Carolina University of Theology
- Type: Private
- Established: 1990/1991
- Affiliations: Reconciliation Community Church, Manassas, VA, USA.
- President: John R. Peyton
- Location: Manassas, Virginia, USA

= Carolina University of Theology =

Christian university in Manassas, Virginia

Carolina University of Theology or CUT was a private Christian university located in Manassas, Virginia, United States, and offered theological degrees by in-person classes and distance learning. It is an affiliate and educational outreach ministry of 'Reconciliation Community Church' of the same locality.

== Mission statement ==
The mission of Carolina University of Theology is to provide continued educational programs to students who fall into two categories: (1) Those are unable to attend full-time classes on campus. This can be accomplished through the University's home study/online programs. (2) Those who are able to attend on campus classes twice a week.

== History ==
Carolina University of Theology was founded by Dr.
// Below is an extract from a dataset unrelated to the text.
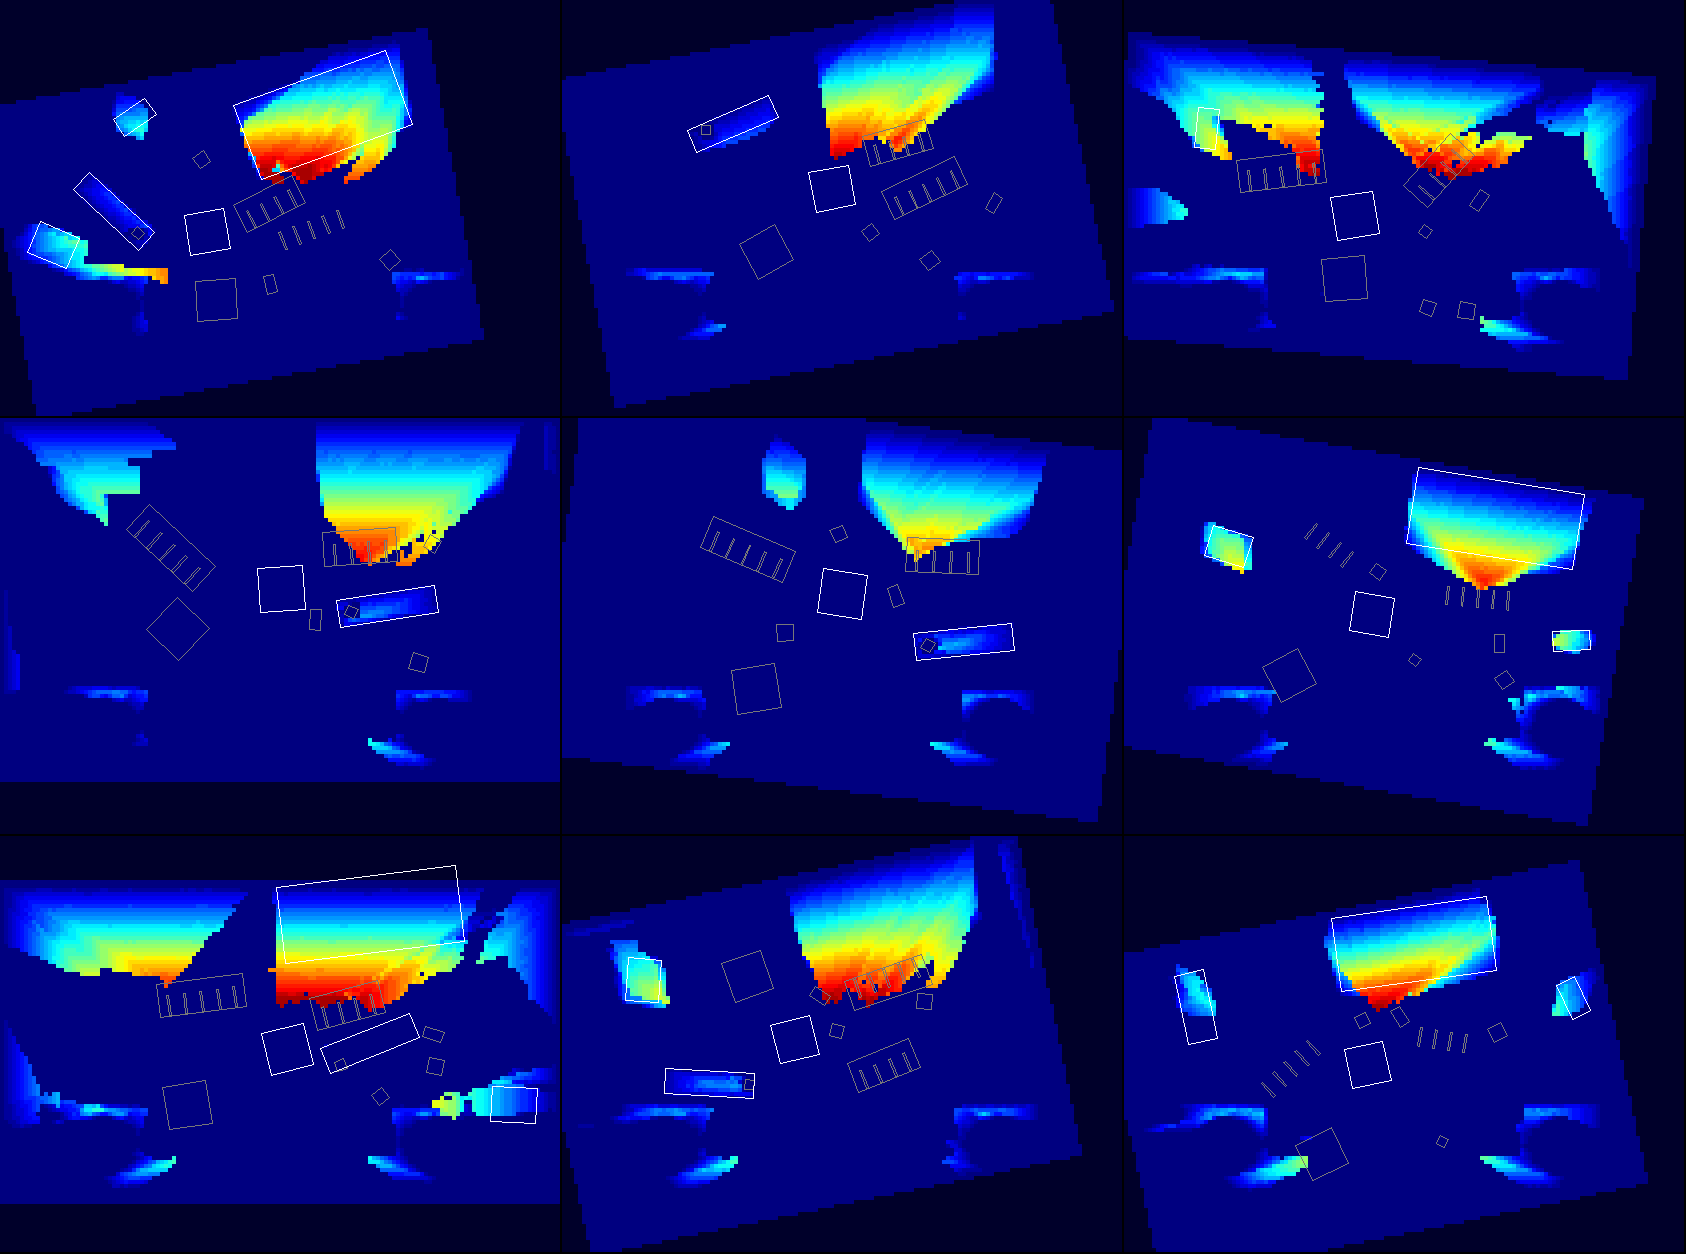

Gene Thompson of Iron Station, North Carolina in 1990−91.
The university suspended all activities on April 25, 2022 citing lack of students and faculty members.

== Accreditation ==
Carolina University of Theology, In pursuant to 8 VAC 40-31-50 of the Virginia Administrative Code was granted religious exemption from the Commonwealth of Virginia State Council of Higher Education For Virginia/SCHEV's regulations and is authorized as a degree granting institution. Carolina University is unaccredited by CHEA or the USDE.